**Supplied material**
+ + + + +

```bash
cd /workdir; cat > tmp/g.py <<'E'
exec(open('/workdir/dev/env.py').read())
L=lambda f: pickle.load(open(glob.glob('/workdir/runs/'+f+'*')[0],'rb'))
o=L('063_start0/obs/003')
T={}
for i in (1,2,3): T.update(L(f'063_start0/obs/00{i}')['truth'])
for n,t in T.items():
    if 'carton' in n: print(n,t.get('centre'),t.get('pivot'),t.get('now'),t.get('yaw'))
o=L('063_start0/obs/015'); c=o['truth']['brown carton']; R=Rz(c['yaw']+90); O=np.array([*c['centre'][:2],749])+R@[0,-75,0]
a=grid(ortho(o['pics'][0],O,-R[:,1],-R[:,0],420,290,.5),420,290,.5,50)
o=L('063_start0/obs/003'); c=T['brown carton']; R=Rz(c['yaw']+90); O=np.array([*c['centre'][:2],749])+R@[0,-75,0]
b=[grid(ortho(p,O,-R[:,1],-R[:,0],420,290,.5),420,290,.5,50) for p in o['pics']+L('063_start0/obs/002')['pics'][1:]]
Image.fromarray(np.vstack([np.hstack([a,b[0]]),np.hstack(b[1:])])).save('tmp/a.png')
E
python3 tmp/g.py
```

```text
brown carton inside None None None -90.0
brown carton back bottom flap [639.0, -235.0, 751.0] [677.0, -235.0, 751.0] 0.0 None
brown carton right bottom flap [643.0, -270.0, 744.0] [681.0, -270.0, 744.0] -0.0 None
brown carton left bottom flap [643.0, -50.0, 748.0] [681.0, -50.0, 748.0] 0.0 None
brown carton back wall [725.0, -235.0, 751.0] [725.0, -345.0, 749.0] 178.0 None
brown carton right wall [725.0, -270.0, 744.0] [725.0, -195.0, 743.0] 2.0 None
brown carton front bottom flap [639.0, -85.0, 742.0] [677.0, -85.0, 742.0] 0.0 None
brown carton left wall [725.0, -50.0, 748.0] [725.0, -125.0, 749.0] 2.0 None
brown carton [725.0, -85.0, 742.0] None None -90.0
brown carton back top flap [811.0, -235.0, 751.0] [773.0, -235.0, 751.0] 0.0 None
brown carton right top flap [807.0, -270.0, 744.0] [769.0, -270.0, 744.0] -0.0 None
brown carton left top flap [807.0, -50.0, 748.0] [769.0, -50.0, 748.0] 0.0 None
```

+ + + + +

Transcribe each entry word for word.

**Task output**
```bash
cd /workdir; cat > tmp/g.py <<'E'
exec(open('/workdir/dev/env.py').read())
L=lambda f: pickle.load(open(glob.glob('/workdir/runs/'+f+'*')[0],'rb'))
o=L('063_start0/obs/003')
T={}
for i in (1,2,3): T.update(L(f'063_start0/obs/00{i}')['truth'])
for n,t in T.items():
    if 'carton' in n: print(n,t.get('centre'),t.get('pivot'),t.get('now'),t.get('yaw'))
o=L('063_start0/obs/015'); c=o['truth']['brown carton']; R=Rz(c['yaw']+90); O=np.array([*c['centre'][:2],749])+R@[0,-75,0]
a=grid(ortho(o['pics'][0],O,-R[:,1],-R[:,0],420,290,.5),420,290,.5,50)
o=L('063_start0/obs/003'); c=T['brown carton']; R=Rz(c['yaw']+90); O=np.array([*c['centre'][:2],749])+R@[0,-75,0]
b=[grid(ortho(p,O,-R[:,1],-R[:,0],420,290,.5),420,290,.5,50) for p in o['pics']+L('063_start0/obs/002')['pics'][1:]]
Image.fromarray(np.vstack([np.hstack([a,b[0]]),np.hstack(b[1:])])).save('tmp/a.png')
E
python3 tmp/g.py
```

```text
brown carton inside None None None -90.0
brown carton back bottom flap [639.0, -235.0, 751.0] [677.0, -235.0, 751.0] 0.0 None
brown carton right bottom flap [643.0, -270.0, 744.0] [681.0, -270.0, 744.0] -0.0 None
brown carton left bottom flap [643.0, -50.0, 748.0] [681.0, -50.0, 748.0] 0.0 None
brown carton back wall [725.0, -235.0, 751.0] [725.0, -345.0, 749.0] 178.0 None
brown carton right wall [725.0, -270.0, 744.0] [725.0, -195.0, 743.0] 2.0 None
brown carton front bottom flap [639.0, -85.0, 742.0] [677.0, -85.0, 742.0] 0.0 None
brown carton left wall [725.0, -50.0, 748.0] [725.0, -125.0, 749.0] 2.0 None
brown carton [725.0, -85.0, 742.0] None None -90.0
brown carton back top flap [811.0, -235.0, 751.0] [773.0, -235.0, 751.0] 0.0 None
brown carton right top flap [807.0, -270.0, 744.0] [769.0, -270.0, 744.0] -0.0 None
brown carton left top flap [807.0, -50.0, 748.0] [769.0, -50.0, 748.0] 0.0 None
```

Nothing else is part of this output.